“Old School” Biochemistry Still There
I sometimes jokingly refer to the study of metabolic pathways as “old school” biochemistry, from the era of Hans Krebs, Melvin Calvin, and Konrad Bloch. More often than not, when you hear “biochemistry” uttered by a molecular or cellular biologist these days, they’re referring to measurements of how much proteins stick to each other, not studies of the biosynthesis of a sugar or other molecule. Really, it’s kind of a divide between biologists and chemists. When organic chemists talk about biochemistry, they still pretty much have old school biochemistry in mind, whereas biologists don’t seem to think of that too often.
Still, “old school” biochemistry is still kicking, and its study still generates great life-saving cures, like the Statins, which inhibit HMG-CoA reductase. Metabolic diseases are still some of the highest causes of death in the world, so the study of all these pathways by med students is still of great use. As an aside, Harvard, of all places, doesn’t really seem to have a biochemistry course (the closest is the “Chemistry 27″ course on topics in bio-organic chemistry). Guess they figure the students can always look it up and learn it later if they need it.

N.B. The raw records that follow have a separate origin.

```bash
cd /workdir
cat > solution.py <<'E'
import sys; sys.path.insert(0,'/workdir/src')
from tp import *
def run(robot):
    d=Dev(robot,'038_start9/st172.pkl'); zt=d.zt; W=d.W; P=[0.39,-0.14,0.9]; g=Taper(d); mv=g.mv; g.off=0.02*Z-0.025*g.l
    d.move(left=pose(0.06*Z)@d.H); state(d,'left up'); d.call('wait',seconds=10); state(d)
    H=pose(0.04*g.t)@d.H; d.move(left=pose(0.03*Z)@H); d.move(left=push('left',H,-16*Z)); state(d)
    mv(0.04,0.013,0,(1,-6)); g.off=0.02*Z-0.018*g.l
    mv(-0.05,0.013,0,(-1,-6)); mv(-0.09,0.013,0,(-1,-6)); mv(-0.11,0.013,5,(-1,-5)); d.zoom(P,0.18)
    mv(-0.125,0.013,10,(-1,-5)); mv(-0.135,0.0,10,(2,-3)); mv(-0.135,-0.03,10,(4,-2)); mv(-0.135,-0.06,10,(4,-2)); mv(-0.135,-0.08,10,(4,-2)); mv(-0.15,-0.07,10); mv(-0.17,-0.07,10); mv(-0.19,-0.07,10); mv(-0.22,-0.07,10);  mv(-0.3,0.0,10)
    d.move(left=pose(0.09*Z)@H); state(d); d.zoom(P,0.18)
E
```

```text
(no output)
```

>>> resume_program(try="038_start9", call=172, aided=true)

One thing I really like about medicines targeting metabolic pathways is that sometimes (and this is just sometimes), there’s something just refreshingly intuitive about the approach to those diseases. Too much cholesterol? You can keep it from being made (e.g. via statins) or you can get rid of the excess (via bile acid sequestrants, like cholestyramine). The latter method is quite interesting; though statins get all the press, bile acid sequestrants apparently also work quite well (but they’re not as easy to take as popping a statin pill). These are essentially resins that a patient swallows, which then absorb bile in the intestine. Thing is, bile is made from cholesterol, so if you remove a lot of bile, the body tries to make more from the cholesterol, thus draining the amount of cholesterol in the system. Pretty harmless.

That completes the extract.